The tea drinking trail was spread in Europe by the sea-faring Dutch during the seventeenth century. The Dutch showed great enthusiasm for this new beverage and they drank it laced with milk. For the purpose of providing them with a type of tea that would not rot or get spoilt by the dampness aboard, the Chinese refined the process of making black tea, which was less sensitive than green tea. The tea drinking habit soon expanded in northern Europe and was fervently adopted by the British as a temperance drink served with milk and sugar lumps. In 1662, when King Charles II married Catherine of Braganza, a Portuguese Princess and tea drinker, the habit of tea drinking became popular among English ladies. Portuguese traders had brought tea to Portugal from the Far East before the Dutch, but although the habit of drinking tea had been embraced by the Portuguese nobility, it did not expand from there to the rest of Europe.

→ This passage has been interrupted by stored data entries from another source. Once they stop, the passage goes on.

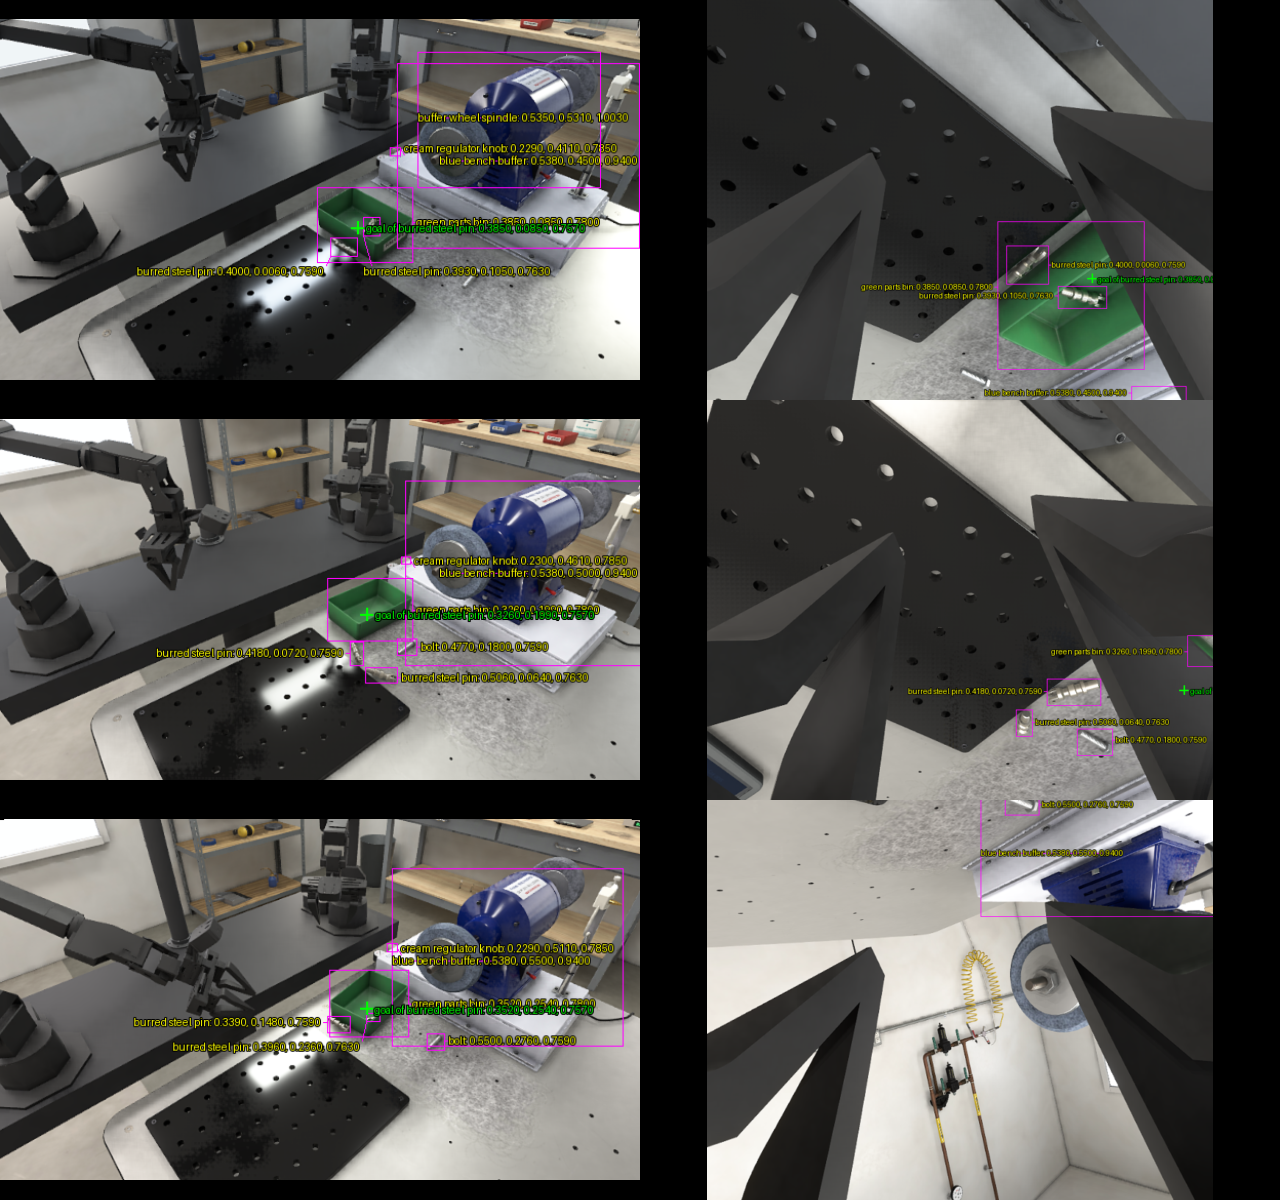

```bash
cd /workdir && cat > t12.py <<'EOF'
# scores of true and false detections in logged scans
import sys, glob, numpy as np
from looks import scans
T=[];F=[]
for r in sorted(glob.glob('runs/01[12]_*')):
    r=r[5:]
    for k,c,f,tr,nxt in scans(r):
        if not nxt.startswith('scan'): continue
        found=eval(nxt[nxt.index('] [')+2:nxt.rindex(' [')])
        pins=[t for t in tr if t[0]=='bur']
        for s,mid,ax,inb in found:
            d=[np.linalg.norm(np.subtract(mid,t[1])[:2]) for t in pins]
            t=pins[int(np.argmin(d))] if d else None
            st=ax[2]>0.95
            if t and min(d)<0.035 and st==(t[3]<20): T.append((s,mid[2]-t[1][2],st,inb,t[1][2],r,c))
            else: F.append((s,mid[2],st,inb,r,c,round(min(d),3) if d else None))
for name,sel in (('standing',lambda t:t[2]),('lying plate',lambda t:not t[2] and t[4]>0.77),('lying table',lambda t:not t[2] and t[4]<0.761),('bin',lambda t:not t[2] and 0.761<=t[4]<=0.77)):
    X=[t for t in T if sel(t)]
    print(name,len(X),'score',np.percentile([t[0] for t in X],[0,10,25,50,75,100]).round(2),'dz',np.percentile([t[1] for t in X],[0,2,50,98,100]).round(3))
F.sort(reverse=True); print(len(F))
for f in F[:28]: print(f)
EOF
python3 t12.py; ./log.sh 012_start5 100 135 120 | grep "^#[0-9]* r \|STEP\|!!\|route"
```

The Dutch were also the first to transport tea across the Atlantic at around 1670, in order to supply the needs of their colonial province of Nieuw Nederland (part of the Mid-Atlantic States today).
Another tea drinking trail, independent of the Chinese one, has its roots in Northern India. A second variety of the tea bush was growing wild in the tropical jungles of the Assam valley and there are travelers’ reports from the late sixteenth century describing local tribes consuming its leaves as a vegetable with garlic and oil and drinking its brew. But because of differences in the appearance of the two bushes, the Assam bush was not recognized as a new variety of tea bush until the beginning of the nineteenth century. In their determined efforts to become non-dependent on tea imports from China, the British heavily commissioned tea growing in India and, after decades of trial and error and experimentation, they managed by the beginning of the twentieth century to successfully turn India into their major tea supplier and nowadays the biggest producer of tea in the world.
Also known for their tea consumption, which stemmed from the presence of wild tea bushes in their territory, are Thailand, Vietnam, Laos and Myanmar, but their tea culture is rather modest. Tea production in Taiwan, Sri Lanka, Indonesia and many African countries was initiated when they were colonized by the English, the Dutch and the Portuguese but, although famous for their tea production, they are not renowned for their tea culture.
All the rest is… history! Tea drinking has been so enthusiastically embraced all around the world since the first grains of the habit were sown, that nowadays tea is second only to water in terms of global beverage consumption.